Monday, January 21, 2008

Ad Orientum Baptisms?

I am quite ambivalent on the issue of whether the priest should celebrate Mass facing the people or facing with the people. I think there are good arguments for and against both, and I have done very little study on either liturgical posture but there is one document which keeps reverberating in my mind whenever this debate surfaces.

It is a passage from the Mystagogical Catechesis of St. Cyril of Jerusalem which dates back to approximately 347 A.D. In the catechesis on the Rites Before Baptism, Cyril writes:
However, thou art bidden with arm outstretched to say to him as though actually present "I renounce thee, Satan". I wish to say, wherefore ye stand facing to the west; for it is necessary. Since the west is the region of sensible darkness and he being darkness, has his dominion also in darkness, ye therefore, looking with a symbolical meaning towards the west, renounce that dark and gloomy potentate.

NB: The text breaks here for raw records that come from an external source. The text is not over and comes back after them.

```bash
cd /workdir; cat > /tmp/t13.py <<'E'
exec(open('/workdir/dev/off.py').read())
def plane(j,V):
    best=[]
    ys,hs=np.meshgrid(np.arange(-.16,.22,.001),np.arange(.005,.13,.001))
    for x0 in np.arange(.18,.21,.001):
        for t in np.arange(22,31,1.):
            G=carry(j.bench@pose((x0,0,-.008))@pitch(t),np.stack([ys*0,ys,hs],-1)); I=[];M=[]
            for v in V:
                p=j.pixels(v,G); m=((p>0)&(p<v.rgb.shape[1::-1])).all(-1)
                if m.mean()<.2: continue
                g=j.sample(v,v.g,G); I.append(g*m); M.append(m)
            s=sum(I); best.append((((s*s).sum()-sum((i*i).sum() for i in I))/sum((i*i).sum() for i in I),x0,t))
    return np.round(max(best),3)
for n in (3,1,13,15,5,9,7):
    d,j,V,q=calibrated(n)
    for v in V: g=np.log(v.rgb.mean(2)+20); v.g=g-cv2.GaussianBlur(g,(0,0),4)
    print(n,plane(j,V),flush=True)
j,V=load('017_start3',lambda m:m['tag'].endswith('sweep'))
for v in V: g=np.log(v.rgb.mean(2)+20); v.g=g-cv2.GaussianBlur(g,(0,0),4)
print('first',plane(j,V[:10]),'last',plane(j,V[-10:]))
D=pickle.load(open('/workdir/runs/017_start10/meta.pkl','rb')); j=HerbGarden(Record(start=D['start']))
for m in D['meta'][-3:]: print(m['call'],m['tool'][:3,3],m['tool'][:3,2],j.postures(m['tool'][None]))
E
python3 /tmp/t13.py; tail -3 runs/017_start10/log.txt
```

Cyril then continues by describing the meaning of the each line of the renunciation of sins. Afterwards, he writes:

When therefore thou renouncest Satan, utterly breaking all covenant with him, that ancient league with hell, there is opened to thee the paradise of God, which He planted toward the east, whence for his transgression our first father was exiled; and symbolical of this was our turning from the west to the east, the place to light. Then thou wert told to say, "I believe in the Father, and in the Son, and in the Holy Ghost, and in one Baptism of repentance."

Imagine my shock when I first read this. Cyril of Jerusalem's Mystagogical Catechesis rocked my Liturgical understanding. I still don't know if I think Mass should be celebrated ad orientum, but I will tell you that I think baptisms should.

I recommend the Mystagogical Catechesis, especially the one on baptism, of which I am most familiar. I haven't read the one on the Eucharist yet, but I am sure it is just as good. In fact, I wrote a term paper based on the Mystagogical Catechesis which compared the use of Chrism as he describes and to how it is used in the modern rite and ended up concluding the we don't use nearly enough Chrism. That wasn't the paper I set out to write, but the evidence was irrefutable.